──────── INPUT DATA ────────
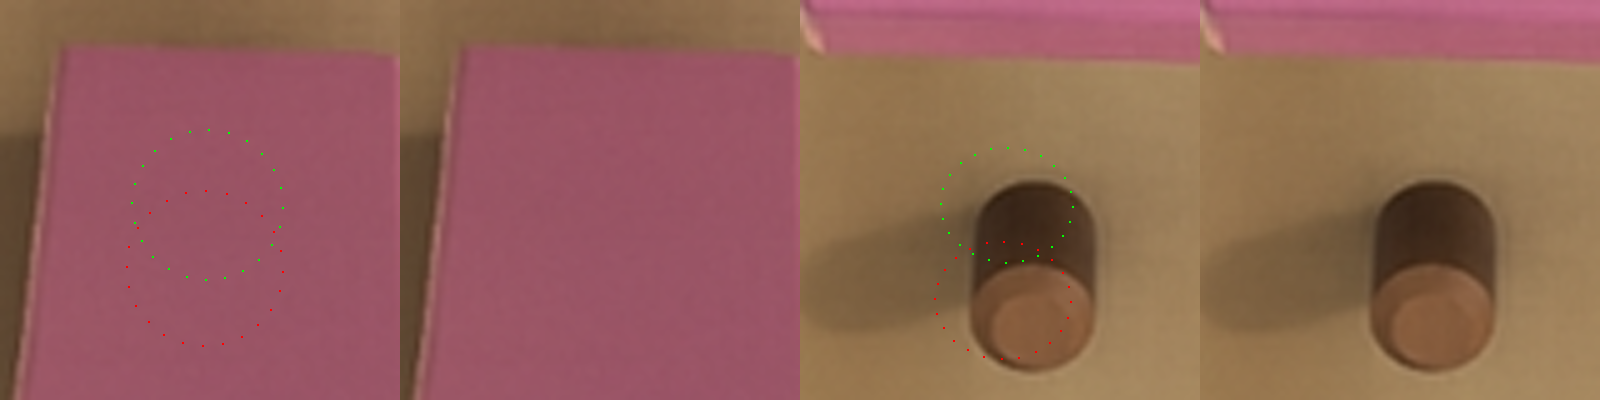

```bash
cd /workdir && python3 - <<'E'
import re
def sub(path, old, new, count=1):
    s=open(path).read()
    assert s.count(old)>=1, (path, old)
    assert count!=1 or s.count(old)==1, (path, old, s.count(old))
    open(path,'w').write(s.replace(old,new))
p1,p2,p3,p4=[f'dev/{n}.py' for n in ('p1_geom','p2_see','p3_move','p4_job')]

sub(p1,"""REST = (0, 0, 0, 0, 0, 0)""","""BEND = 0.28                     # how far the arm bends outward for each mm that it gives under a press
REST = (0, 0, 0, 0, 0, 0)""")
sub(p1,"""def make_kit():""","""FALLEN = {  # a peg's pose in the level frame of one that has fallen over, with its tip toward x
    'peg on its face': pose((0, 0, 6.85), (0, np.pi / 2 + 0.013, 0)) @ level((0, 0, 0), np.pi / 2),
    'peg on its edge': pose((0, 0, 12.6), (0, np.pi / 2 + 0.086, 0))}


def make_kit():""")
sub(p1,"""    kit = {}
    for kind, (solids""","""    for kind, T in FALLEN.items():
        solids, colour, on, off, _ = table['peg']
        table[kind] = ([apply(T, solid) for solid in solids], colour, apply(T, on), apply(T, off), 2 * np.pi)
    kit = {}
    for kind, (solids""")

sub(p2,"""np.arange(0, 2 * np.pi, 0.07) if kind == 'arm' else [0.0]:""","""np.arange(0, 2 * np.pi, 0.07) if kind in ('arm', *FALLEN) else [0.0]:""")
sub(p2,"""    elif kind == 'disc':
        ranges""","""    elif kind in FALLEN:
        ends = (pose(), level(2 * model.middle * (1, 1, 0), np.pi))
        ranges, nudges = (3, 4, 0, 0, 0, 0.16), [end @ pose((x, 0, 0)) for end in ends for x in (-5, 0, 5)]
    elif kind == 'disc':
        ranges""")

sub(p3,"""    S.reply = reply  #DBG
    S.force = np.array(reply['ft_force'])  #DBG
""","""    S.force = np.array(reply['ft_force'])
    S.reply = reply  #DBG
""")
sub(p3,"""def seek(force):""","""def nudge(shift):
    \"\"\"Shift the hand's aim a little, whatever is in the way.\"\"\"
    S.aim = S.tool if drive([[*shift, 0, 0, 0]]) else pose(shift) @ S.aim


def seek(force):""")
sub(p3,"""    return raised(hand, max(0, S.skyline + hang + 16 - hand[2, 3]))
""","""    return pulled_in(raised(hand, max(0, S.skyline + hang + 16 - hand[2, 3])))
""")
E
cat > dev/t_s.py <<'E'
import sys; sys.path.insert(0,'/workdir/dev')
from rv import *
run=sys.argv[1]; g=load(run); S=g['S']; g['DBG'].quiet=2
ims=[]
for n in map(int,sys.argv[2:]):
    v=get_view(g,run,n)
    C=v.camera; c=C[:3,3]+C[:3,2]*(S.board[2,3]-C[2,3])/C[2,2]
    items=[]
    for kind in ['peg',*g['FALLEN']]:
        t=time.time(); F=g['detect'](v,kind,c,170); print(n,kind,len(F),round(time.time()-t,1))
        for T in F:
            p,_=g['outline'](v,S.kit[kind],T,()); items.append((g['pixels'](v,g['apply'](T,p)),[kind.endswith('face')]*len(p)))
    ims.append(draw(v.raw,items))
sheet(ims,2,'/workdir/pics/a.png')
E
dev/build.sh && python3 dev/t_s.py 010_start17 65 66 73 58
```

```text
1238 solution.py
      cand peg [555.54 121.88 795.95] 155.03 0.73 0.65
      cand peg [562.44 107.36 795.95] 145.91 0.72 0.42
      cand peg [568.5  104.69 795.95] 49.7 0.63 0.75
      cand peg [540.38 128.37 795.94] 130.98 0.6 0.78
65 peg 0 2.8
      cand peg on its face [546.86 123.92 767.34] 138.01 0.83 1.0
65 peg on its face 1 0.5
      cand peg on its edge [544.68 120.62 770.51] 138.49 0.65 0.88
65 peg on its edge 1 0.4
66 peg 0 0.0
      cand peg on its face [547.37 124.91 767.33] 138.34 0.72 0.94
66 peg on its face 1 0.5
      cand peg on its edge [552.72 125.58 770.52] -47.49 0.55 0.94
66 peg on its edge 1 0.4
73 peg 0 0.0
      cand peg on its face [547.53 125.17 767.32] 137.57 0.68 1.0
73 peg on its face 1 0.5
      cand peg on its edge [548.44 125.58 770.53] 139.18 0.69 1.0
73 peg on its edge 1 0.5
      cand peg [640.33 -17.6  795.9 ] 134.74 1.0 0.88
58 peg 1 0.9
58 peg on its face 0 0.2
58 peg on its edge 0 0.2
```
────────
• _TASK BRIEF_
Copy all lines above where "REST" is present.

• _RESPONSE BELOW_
sub(p1,"""REST = (0, 0, 0, 0, 0, 0)""","""BEND = 0.28                     # how far the arm bends outward for each mm that it gives under a press
REST = (0, 0, 0, 0, 0, 0)""")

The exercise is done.